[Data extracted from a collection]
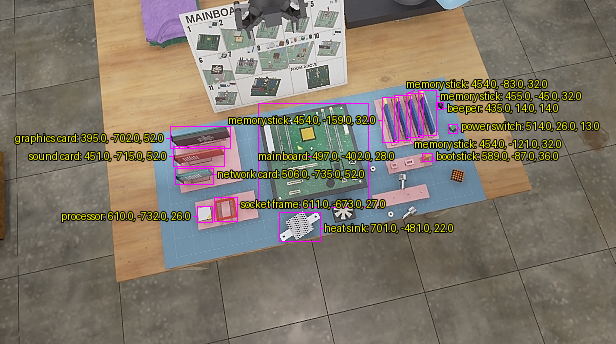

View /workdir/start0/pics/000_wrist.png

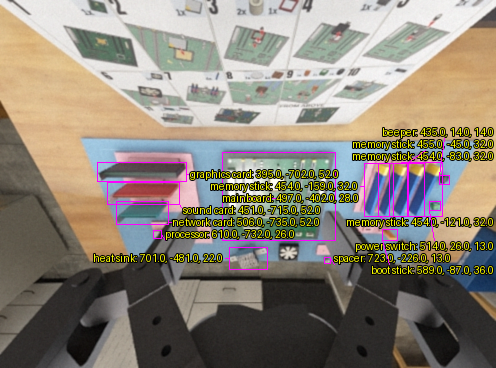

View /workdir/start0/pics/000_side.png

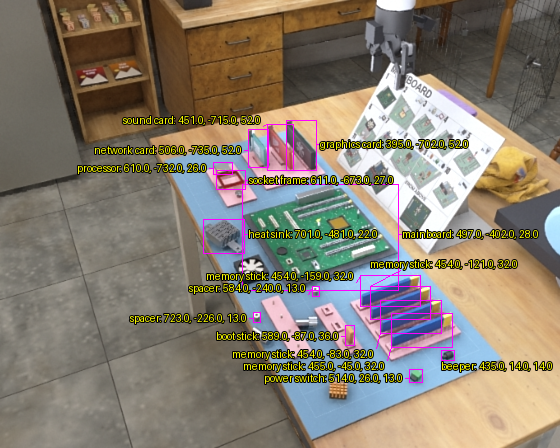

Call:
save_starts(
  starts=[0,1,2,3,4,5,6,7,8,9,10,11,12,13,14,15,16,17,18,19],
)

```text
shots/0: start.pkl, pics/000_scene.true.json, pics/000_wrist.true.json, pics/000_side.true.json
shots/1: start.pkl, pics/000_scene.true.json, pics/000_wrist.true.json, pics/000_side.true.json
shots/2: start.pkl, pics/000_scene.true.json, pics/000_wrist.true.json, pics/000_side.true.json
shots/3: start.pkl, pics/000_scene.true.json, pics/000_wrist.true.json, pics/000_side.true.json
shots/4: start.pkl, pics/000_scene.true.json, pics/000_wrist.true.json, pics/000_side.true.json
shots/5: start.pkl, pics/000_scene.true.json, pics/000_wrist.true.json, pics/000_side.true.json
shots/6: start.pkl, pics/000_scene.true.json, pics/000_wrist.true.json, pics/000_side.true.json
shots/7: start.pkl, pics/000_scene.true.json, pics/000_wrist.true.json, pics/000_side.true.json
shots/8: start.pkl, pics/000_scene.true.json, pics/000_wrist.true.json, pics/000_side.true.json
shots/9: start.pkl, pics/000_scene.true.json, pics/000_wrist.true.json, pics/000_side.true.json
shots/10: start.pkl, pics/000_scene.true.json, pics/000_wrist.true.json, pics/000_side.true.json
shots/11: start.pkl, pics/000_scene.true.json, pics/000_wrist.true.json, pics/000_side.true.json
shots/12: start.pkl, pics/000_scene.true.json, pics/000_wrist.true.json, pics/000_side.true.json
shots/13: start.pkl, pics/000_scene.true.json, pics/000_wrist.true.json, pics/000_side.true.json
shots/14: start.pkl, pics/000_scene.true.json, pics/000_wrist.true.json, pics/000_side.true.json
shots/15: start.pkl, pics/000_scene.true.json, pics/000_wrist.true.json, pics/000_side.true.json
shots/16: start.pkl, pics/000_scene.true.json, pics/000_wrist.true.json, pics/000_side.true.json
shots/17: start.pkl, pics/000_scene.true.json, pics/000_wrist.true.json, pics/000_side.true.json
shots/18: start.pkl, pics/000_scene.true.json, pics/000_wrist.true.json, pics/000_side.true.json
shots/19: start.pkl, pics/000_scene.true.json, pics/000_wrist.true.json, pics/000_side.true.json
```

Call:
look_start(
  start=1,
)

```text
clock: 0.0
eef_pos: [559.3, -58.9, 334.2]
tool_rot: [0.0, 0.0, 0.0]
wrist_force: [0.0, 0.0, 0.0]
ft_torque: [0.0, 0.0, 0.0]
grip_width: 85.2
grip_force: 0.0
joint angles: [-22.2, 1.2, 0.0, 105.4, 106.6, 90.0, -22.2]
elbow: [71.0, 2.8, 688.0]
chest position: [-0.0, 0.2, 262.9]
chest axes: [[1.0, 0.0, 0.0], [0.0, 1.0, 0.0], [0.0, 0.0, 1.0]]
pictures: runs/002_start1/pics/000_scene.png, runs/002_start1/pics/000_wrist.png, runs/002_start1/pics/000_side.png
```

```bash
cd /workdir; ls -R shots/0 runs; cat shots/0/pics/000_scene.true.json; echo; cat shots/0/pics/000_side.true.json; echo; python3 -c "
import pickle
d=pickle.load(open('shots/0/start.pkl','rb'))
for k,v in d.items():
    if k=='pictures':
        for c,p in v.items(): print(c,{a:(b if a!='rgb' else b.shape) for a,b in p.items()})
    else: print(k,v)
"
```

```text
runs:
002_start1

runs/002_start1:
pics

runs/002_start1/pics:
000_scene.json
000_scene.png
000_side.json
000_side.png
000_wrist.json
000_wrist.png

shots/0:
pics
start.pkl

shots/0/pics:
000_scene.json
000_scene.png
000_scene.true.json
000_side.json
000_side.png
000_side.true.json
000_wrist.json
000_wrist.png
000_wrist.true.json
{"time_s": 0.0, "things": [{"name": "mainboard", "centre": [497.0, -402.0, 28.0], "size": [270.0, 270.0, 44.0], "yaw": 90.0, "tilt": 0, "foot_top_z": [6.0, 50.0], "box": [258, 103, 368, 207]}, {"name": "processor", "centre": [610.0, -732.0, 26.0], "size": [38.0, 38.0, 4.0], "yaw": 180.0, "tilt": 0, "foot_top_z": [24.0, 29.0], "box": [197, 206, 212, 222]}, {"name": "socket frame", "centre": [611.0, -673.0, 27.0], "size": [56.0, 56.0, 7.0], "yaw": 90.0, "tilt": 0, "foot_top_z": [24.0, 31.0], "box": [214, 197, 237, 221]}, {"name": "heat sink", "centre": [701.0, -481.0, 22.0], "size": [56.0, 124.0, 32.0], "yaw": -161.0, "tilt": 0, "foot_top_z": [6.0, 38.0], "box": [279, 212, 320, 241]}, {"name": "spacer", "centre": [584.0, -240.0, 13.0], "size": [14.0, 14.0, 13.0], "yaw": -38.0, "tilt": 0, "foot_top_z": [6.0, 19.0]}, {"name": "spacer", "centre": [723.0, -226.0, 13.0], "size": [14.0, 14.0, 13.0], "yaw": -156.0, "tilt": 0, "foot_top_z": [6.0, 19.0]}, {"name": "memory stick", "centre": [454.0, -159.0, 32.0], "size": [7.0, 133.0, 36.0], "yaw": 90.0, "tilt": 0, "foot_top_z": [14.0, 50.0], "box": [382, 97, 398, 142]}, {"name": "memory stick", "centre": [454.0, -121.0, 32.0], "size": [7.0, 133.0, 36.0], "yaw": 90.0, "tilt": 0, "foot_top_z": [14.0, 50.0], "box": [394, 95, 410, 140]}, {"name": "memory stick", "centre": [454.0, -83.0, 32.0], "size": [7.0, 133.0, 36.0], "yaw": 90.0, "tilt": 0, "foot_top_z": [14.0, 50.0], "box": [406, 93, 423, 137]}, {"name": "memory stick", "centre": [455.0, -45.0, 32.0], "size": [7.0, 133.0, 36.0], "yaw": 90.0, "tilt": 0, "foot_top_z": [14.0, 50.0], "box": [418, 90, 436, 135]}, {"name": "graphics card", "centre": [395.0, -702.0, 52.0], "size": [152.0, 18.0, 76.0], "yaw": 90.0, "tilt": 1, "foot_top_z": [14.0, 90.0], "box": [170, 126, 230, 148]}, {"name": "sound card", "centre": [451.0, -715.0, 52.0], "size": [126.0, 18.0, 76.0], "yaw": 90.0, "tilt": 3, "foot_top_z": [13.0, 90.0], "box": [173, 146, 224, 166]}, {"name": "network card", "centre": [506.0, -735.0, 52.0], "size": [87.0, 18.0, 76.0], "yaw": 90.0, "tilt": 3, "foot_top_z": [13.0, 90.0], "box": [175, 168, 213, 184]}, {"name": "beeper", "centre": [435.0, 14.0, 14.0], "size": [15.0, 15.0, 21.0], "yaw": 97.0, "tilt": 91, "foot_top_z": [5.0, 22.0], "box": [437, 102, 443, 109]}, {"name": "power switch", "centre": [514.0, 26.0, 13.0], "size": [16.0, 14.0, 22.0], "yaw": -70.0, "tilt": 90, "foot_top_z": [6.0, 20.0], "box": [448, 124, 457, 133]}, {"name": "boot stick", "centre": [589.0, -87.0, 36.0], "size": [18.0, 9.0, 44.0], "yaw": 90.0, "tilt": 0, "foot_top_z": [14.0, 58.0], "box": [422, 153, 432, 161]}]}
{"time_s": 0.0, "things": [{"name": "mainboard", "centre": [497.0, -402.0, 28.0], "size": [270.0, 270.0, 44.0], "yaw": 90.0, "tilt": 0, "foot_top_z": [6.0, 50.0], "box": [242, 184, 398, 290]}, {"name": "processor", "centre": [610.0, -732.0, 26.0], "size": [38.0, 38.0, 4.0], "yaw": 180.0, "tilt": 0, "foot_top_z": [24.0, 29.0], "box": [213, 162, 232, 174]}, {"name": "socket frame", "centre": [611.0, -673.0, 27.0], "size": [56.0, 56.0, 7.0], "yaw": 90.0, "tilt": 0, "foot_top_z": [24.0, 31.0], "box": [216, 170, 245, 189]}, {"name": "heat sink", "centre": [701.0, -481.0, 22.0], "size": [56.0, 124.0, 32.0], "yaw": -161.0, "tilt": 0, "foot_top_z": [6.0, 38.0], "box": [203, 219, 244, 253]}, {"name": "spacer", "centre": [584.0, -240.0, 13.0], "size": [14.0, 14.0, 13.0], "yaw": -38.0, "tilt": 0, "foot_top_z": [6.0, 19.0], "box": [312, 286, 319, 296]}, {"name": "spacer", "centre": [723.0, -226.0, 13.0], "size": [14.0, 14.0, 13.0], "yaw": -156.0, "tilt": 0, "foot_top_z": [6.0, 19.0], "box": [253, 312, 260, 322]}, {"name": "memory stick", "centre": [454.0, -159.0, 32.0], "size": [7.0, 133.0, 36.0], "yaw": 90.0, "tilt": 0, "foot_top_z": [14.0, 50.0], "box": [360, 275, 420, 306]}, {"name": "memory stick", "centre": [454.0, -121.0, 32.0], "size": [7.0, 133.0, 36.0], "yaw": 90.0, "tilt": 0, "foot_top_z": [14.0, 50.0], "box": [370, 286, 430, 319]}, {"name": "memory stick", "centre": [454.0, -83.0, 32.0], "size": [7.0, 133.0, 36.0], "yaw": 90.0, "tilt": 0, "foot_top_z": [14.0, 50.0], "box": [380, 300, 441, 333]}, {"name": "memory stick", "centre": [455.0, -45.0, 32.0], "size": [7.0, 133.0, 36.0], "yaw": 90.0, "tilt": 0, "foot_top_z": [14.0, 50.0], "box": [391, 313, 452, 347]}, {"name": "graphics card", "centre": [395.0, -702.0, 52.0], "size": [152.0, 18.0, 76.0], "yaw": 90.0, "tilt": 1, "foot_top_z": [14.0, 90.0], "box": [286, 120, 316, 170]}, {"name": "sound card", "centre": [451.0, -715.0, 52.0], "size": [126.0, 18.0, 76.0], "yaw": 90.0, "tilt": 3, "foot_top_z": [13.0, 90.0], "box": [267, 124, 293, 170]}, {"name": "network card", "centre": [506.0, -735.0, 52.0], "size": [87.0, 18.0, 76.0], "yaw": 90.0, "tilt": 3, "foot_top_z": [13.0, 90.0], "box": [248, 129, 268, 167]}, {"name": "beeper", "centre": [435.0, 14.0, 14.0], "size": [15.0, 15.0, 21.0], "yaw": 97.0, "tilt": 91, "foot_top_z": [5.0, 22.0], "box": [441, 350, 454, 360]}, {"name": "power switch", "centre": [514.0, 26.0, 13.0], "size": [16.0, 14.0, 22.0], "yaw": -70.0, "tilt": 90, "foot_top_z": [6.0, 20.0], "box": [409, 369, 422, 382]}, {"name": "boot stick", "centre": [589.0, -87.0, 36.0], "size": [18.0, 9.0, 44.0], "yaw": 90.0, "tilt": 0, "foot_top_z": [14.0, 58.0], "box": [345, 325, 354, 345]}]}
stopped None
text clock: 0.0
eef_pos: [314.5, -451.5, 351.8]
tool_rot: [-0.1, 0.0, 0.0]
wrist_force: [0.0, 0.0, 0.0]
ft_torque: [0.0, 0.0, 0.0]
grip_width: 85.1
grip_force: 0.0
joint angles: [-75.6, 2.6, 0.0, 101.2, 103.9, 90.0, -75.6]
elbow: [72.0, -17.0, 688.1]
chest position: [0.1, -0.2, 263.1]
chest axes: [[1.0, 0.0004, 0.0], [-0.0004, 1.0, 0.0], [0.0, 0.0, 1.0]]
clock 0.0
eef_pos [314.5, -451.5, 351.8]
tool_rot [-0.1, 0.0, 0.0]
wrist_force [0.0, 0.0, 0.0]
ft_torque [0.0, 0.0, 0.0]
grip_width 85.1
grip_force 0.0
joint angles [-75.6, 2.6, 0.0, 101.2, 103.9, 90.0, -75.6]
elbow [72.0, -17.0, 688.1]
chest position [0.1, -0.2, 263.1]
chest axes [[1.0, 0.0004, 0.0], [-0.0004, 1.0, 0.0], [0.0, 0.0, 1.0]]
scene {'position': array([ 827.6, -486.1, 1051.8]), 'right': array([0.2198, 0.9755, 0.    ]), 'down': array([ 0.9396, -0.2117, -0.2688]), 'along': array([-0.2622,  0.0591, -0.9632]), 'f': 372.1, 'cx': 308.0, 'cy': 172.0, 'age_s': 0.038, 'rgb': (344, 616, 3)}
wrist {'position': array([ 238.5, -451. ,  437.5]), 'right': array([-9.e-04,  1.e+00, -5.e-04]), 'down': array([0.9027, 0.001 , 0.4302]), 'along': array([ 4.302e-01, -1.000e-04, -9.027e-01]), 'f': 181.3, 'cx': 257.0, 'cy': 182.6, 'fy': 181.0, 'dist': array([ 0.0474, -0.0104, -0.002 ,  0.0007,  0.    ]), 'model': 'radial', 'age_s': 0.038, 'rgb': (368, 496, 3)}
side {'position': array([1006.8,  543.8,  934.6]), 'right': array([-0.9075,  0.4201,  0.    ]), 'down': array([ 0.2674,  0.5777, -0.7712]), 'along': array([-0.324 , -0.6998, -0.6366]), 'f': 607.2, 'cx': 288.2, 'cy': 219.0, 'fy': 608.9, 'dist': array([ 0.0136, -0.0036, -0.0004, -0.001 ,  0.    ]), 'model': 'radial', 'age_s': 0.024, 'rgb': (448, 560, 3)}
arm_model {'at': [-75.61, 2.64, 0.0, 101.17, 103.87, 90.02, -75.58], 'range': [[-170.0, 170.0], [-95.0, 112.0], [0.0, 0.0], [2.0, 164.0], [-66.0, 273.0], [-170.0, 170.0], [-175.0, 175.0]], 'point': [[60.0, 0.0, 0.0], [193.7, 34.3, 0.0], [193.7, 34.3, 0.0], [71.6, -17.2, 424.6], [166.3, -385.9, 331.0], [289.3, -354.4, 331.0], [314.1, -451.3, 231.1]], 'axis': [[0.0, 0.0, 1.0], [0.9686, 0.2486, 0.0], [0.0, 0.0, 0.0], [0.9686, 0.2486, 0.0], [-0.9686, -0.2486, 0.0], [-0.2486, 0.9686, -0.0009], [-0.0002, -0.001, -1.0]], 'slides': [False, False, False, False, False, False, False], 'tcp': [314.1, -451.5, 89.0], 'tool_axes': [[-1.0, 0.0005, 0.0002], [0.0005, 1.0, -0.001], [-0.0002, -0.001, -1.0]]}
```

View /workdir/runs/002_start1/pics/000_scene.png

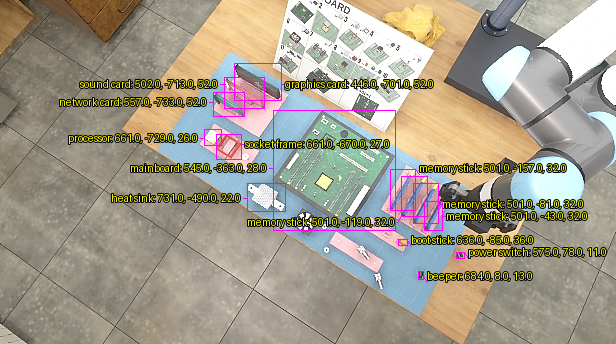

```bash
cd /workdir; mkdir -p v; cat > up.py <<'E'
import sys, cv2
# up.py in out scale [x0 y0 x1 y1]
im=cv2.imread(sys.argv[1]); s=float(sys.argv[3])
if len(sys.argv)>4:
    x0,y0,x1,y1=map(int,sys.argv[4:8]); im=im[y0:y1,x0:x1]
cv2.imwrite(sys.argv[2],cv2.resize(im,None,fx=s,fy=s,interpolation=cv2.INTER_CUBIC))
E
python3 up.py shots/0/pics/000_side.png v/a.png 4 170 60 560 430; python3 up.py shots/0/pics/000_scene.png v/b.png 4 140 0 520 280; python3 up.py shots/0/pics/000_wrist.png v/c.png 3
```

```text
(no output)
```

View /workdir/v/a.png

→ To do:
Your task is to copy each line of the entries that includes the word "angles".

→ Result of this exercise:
joint angles: [-22.2, 1.2, 0.0, 105.4, 106.6, 90.0, -22.2]
joint angles: [-75.6, 2.6, 0.0, 101.2, 103.9, 90.0, -75.6]
joint angles [-75.6, 2.6, 0.0, 101.2, 103.9, 90.0, -75.6]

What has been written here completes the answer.